Nell’enciclica “Laudato sì” papa Francesco rivolge una riflessione anche all’urbanistica, sottolineando con una originale definizione la “pesante noia” dell’architettura ripetitiva “delle megastrutture e delle case in serie” (113), che interroga la capacità progettuale nel difficile equilibro tra densità urbana e tutela delle aree verdi. Viene in mente il richiamo alla bellezza che salverà il mondo di Dostoevskij, quella bellezza troppo spesso messa in secondo piano dal ciclo che lega la trasformazione urbanistica al profitto che genera.

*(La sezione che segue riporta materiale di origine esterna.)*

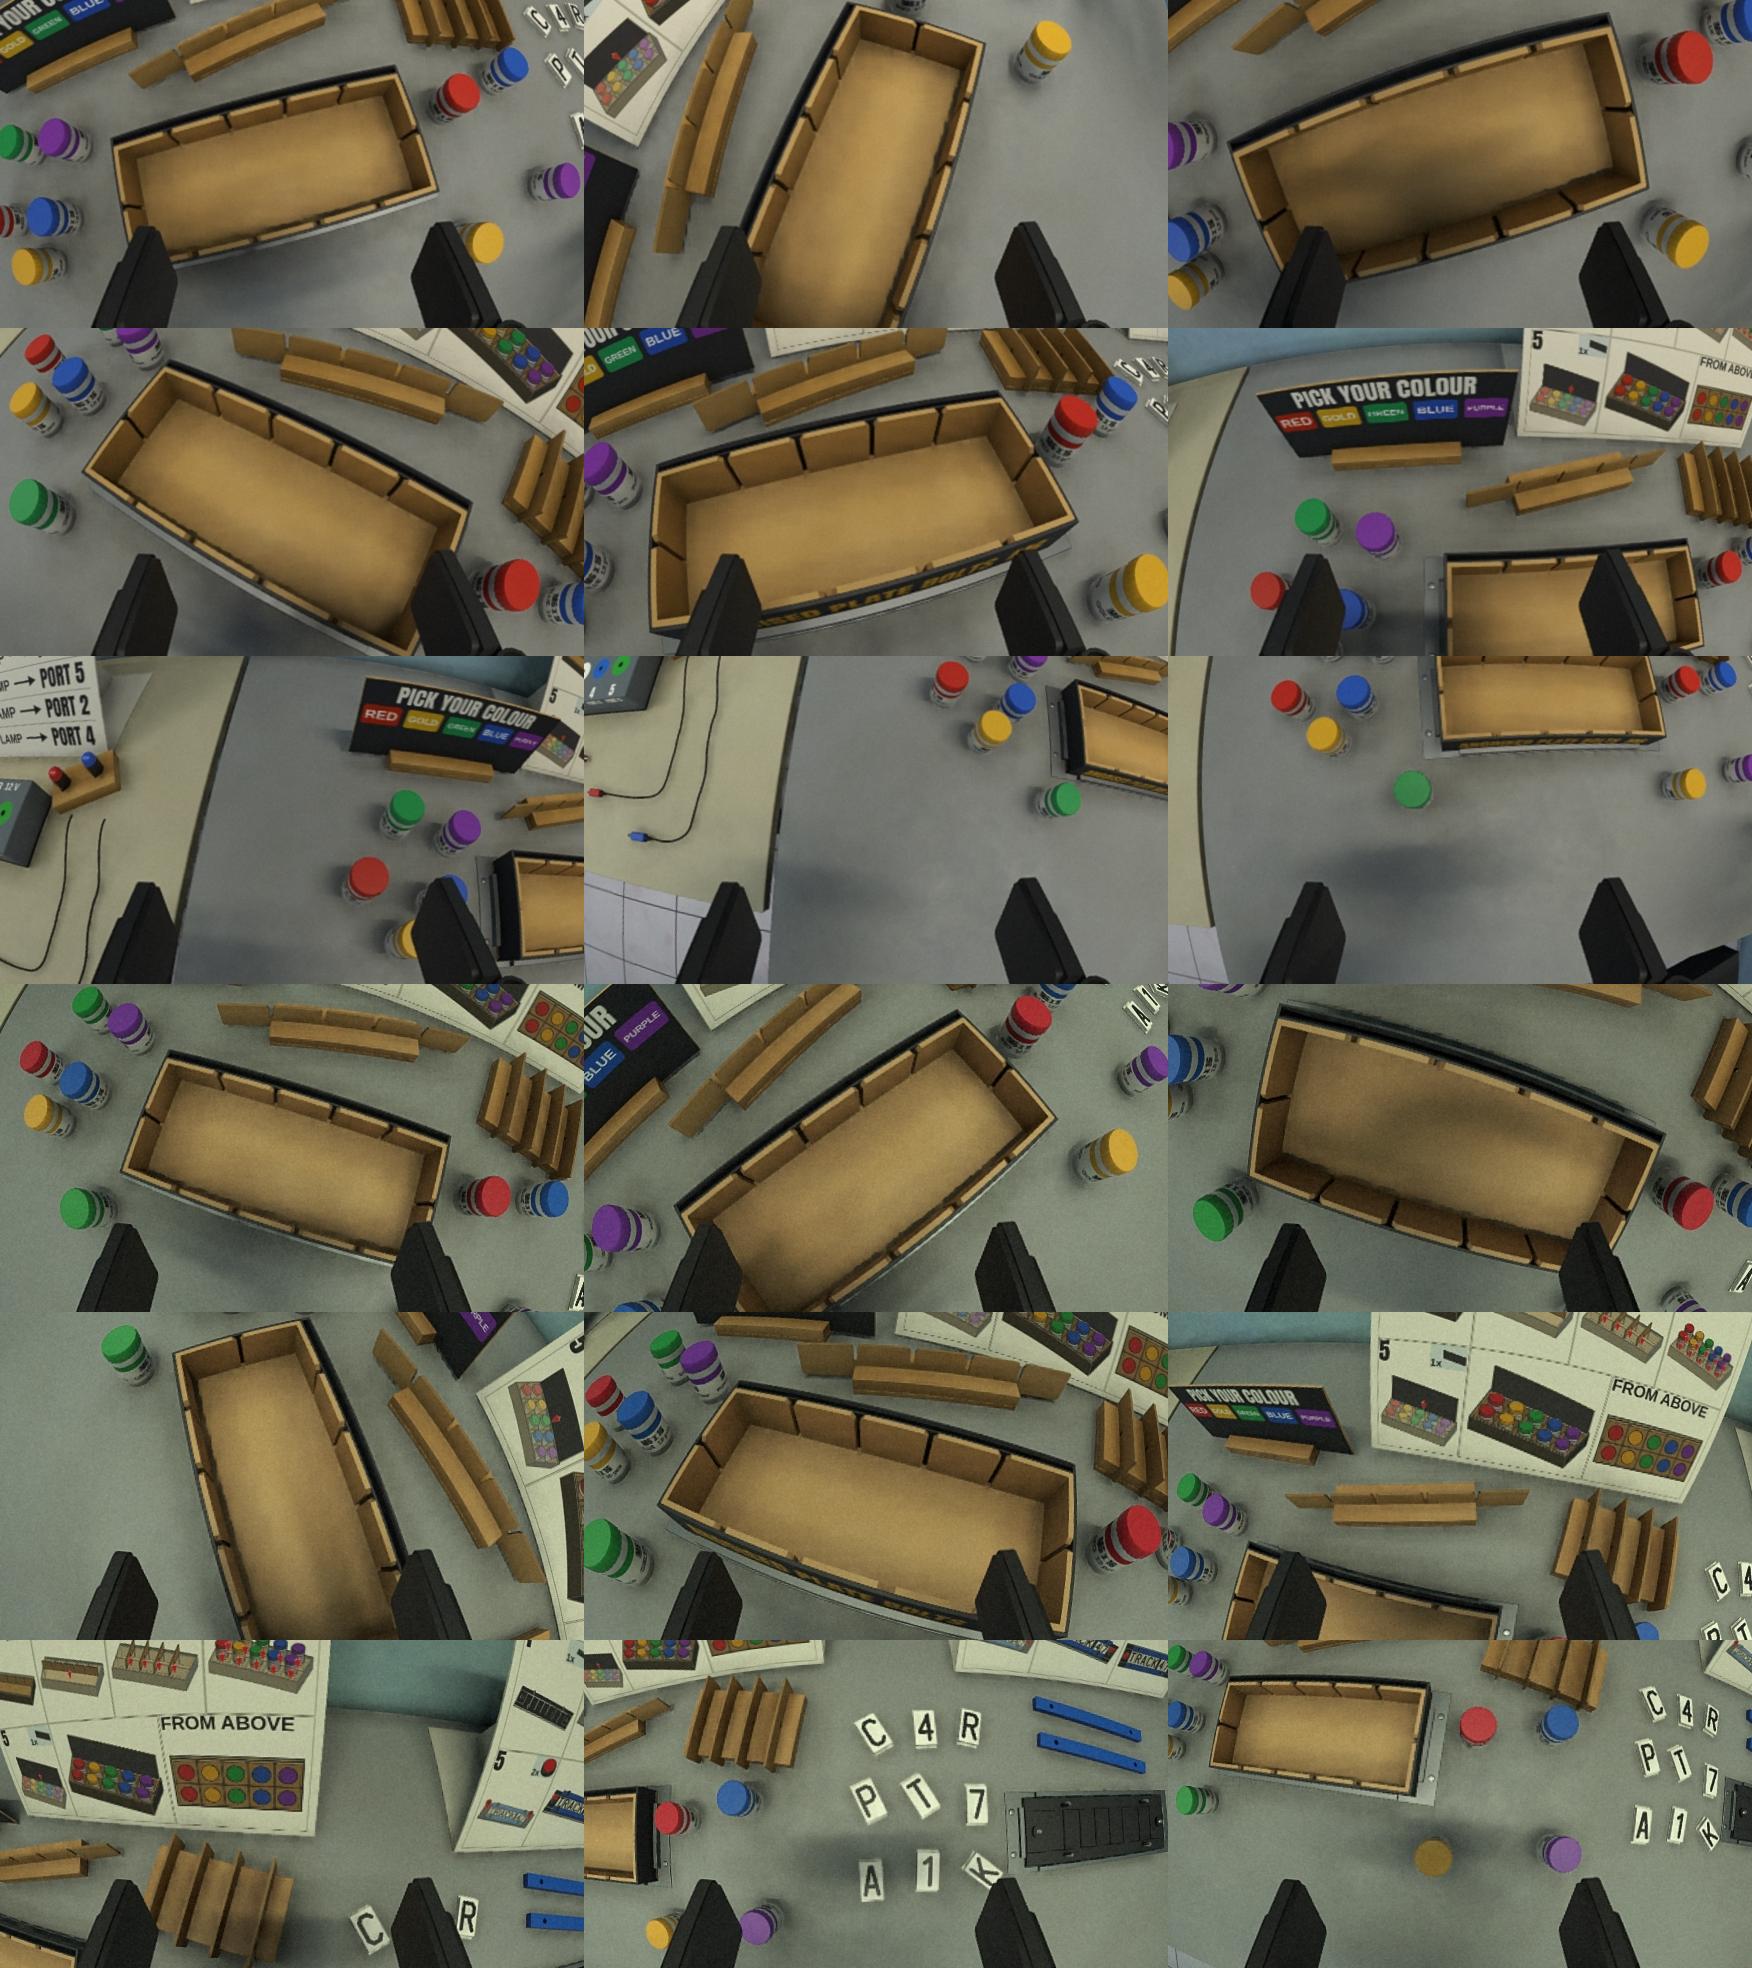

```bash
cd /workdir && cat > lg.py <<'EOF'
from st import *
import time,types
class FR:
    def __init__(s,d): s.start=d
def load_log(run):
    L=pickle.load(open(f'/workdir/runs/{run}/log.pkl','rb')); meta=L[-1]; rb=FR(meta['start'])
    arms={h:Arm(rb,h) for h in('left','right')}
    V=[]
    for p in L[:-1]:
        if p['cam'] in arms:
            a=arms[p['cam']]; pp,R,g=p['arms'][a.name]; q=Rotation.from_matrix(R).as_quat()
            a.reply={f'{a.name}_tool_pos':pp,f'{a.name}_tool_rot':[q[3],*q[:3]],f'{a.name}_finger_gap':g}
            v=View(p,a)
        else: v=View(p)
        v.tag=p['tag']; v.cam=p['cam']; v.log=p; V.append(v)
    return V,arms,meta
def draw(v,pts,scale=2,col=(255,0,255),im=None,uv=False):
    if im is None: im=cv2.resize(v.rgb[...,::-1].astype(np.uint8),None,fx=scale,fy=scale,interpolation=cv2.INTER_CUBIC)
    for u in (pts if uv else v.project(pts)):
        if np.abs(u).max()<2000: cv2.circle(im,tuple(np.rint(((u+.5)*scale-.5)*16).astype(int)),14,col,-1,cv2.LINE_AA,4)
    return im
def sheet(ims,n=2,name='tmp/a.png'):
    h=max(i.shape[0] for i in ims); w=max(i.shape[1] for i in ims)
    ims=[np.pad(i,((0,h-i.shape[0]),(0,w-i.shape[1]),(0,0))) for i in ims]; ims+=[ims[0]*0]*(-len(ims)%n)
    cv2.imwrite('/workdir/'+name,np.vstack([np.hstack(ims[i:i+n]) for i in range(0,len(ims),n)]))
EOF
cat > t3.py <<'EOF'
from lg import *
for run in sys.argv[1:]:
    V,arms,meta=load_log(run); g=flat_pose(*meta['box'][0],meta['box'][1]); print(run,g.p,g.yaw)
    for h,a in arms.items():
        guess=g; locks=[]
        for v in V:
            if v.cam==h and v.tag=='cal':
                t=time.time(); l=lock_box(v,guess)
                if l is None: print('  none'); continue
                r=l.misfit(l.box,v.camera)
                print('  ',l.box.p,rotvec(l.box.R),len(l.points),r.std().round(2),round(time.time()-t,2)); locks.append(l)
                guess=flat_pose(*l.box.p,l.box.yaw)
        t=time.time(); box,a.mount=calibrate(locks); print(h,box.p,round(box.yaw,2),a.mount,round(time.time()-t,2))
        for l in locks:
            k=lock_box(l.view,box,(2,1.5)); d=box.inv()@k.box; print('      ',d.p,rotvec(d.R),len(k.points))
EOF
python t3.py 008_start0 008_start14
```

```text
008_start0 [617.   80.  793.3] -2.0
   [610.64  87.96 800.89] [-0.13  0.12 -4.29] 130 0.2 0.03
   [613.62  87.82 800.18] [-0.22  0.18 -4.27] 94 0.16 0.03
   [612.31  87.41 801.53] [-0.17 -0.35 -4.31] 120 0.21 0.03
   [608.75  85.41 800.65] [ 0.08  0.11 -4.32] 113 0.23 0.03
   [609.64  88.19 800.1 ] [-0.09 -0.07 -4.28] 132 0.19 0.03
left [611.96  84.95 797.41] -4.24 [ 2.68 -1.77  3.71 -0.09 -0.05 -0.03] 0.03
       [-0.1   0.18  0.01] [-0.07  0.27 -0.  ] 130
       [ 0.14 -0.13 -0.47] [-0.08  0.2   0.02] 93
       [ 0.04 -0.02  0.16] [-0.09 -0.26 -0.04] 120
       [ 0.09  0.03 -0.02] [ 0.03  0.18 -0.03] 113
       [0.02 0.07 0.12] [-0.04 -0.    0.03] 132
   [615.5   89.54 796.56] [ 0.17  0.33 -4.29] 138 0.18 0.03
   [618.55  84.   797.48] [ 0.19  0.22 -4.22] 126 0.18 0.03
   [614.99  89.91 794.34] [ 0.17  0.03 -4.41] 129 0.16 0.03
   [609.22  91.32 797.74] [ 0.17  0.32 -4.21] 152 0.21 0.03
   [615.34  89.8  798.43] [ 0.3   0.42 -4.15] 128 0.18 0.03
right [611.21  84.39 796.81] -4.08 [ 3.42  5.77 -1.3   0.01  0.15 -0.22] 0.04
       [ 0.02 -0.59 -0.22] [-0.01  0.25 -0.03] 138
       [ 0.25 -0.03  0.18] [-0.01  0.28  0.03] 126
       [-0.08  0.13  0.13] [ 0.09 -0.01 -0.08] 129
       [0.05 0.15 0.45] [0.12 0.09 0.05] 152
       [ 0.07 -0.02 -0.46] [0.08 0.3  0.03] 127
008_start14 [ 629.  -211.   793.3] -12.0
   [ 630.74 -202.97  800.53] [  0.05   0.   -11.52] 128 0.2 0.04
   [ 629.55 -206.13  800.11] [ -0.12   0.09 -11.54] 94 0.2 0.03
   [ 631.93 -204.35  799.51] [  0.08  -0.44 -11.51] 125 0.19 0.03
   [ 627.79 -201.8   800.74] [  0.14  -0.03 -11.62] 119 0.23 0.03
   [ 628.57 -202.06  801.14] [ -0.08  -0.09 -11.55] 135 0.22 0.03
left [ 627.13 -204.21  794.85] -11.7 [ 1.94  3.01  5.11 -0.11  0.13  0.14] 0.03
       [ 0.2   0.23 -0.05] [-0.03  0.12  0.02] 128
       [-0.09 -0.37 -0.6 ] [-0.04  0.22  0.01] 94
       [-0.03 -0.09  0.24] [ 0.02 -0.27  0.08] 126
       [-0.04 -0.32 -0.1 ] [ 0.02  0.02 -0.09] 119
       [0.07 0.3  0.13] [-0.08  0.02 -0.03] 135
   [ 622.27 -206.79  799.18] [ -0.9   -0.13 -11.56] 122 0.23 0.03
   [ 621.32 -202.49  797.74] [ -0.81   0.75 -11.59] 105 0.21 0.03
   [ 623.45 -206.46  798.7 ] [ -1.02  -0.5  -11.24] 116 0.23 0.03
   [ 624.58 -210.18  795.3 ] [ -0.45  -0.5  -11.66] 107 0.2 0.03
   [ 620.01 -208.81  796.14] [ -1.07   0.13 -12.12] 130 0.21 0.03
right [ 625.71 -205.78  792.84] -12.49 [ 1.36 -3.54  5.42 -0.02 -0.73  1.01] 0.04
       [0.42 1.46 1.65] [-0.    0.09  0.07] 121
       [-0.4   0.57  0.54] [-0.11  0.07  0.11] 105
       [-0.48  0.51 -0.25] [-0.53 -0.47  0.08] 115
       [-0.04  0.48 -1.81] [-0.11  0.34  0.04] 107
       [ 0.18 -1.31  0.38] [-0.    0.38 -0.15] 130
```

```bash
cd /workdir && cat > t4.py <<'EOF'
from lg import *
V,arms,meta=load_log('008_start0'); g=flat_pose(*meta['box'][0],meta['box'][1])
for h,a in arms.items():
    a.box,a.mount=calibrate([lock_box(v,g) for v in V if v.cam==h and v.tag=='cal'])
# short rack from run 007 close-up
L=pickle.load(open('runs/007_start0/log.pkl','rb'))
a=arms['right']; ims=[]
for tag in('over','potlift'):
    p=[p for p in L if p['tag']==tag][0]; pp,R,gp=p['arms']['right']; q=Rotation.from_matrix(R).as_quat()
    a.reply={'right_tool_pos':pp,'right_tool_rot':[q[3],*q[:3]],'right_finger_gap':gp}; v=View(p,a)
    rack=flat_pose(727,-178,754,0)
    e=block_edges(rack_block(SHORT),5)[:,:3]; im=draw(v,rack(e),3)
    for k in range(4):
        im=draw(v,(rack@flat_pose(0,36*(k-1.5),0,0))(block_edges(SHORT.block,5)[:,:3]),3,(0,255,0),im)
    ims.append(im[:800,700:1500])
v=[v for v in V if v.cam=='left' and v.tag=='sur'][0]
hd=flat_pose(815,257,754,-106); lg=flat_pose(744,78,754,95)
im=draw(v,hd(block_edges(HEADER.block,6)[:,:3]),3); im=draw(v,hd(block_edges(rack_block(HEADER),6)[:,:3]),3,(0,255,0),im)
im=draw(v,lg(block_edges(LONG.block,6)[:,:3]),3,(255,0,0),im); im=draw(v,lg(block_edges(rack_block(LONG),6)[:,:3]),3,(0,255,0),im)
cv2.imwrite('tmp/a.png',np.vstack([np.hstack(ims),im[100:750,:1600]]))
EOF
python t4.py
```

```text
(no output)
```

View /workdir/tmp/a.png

Questa logica rischia di abbassare la qualità di molte città e di molti quartieri, dove vediamo sorgere nel cuore vitale di questi, enormi ed anonimi edifici incapaci di ridare valore storico ed estetico all’area stessa in cui vengono realizzati. Ma la città accogliente (152) quella che crea relazioni, che consente il riconoscimento dell’altro e che integra le differenze dovrebbe essere caratterizzata dalla presenza “di spazi che collegano, mettono in relazione”. Al contrario l’edificazione nel cuore di un quartiere di brutti edifici di lusso (brutti nel senso amorale, in quanto lì non ci dovevano stare, ma ci stanno solo per ragioni economiche), sembra riflettere più la preoccupazione della presenza del diverso, che non la volontà di aprirsi alla città, al quartiere.
A questa preoccupazione si risponde realizzando strutture che ingabbiano il proprietario, proiettandolo in una realtà elitaria, che però lo rende avulso e scollegato con la vita quotidiana del quartiere.
In realtà il territorio edificato e lo spazio verde sono sullo stesso piano di interesse, perché ogni volta che la città si espande, occupa e trasforma una porzione di territorio, che ha una sua storia e una sua identità, queste vengono cancellate.
Quindi le operazioni di speculazione edilizia sottraggono al resto della comunità, non solo spazi che si sarebbero potuti valorizzare diversamente, ma anche la memoria storica dei luoghi (se fra quindici, vent’anni dovessimo chiedere ad un giovane valdagnese di indicare il luogo d’intervento, sia esso città, campagna o natura”. dove un tempo veniva conferito e lavorato il latte prodotto dalle vacche che animavano i pascoli intorno a Valdagno, questi probabilmente non saprebbe rispondere, semplicemente perché gli è stata negata la memoria storica collettiva).
Sempre papa Francesco rimarca come “Il principio della subordinazione della proprietà privata alla destinazione universale dei beni e, perciò, il diritto universale al loro uso, è una regola d’oro del comportamento sociale, e il primo principio di tutto l’ordinamento etico-sociale. La tradizione cristiana non ha mai riconosciuto come assoluto o intoccabile il diritto alla proprietà privata, e ha messo in risalto la funzione sociale di qualunque forma di proprietà privata” (93).